Extensive application of coronary intravascular procedures has led to the increased need of understanding the injury inflicted to the coronary arterial wall. We aimed to investigate acute and prolonged coronary endothelial injury as a result of guidewire use, repeated intravascular imaging and stenting. These interventions were performed in swine (N = 37) and injury was assessed per coronary segment (n = 81) using an Evans Blue dye-exclusion-test. Scanning electron microscopy and light microscopy were then used to visualize the extent and nature of acute (<4 hours) and prolonged (5 days) endothelial injury.
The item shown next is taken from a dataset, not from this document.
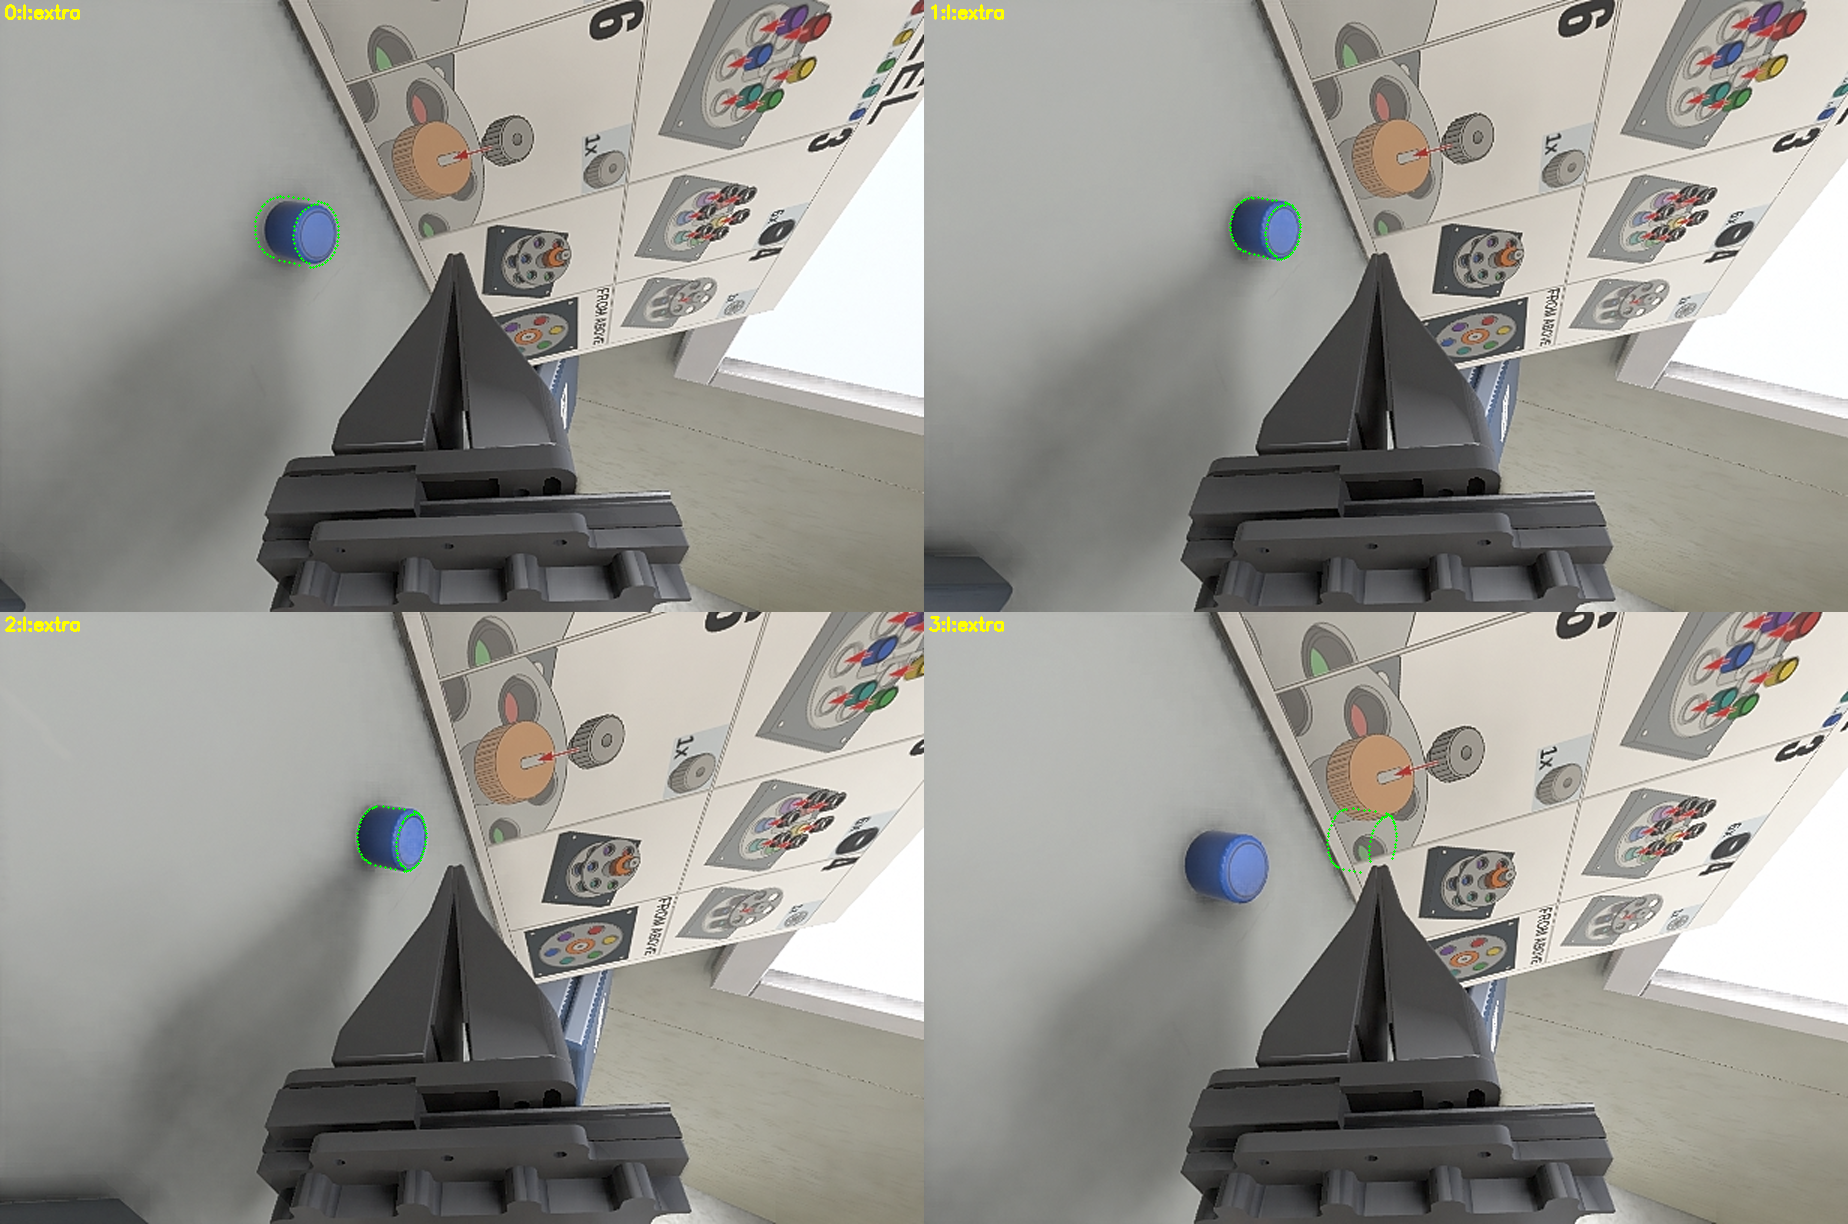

Guidewire and imaging injury was mainly associated with denudation and returned to control levels at 5 days. IVUS and OCT combined (Evans Blue staining 28 ± 16%) did not lead to more acute injury than IVUS alone (33 ± 15%). Stent placement caused most injury (85 ± 4%) and despite early stent re-endothelialization at 5 days, the endothelium proved highly permeable (97 ± 4% at 5 days; p < 0.001 vs acute). Imaging of in-stent neointima at 28 days after stent placement did not lead to neointimal rupture. Guidewire, IVUS and OCT induce acute endothelial cell damage, which does not increase during repeated imaging, and heals within 5 days. Interestingly, endothelial permeability increases 5 days post stenting despite near complete re-endothelialization.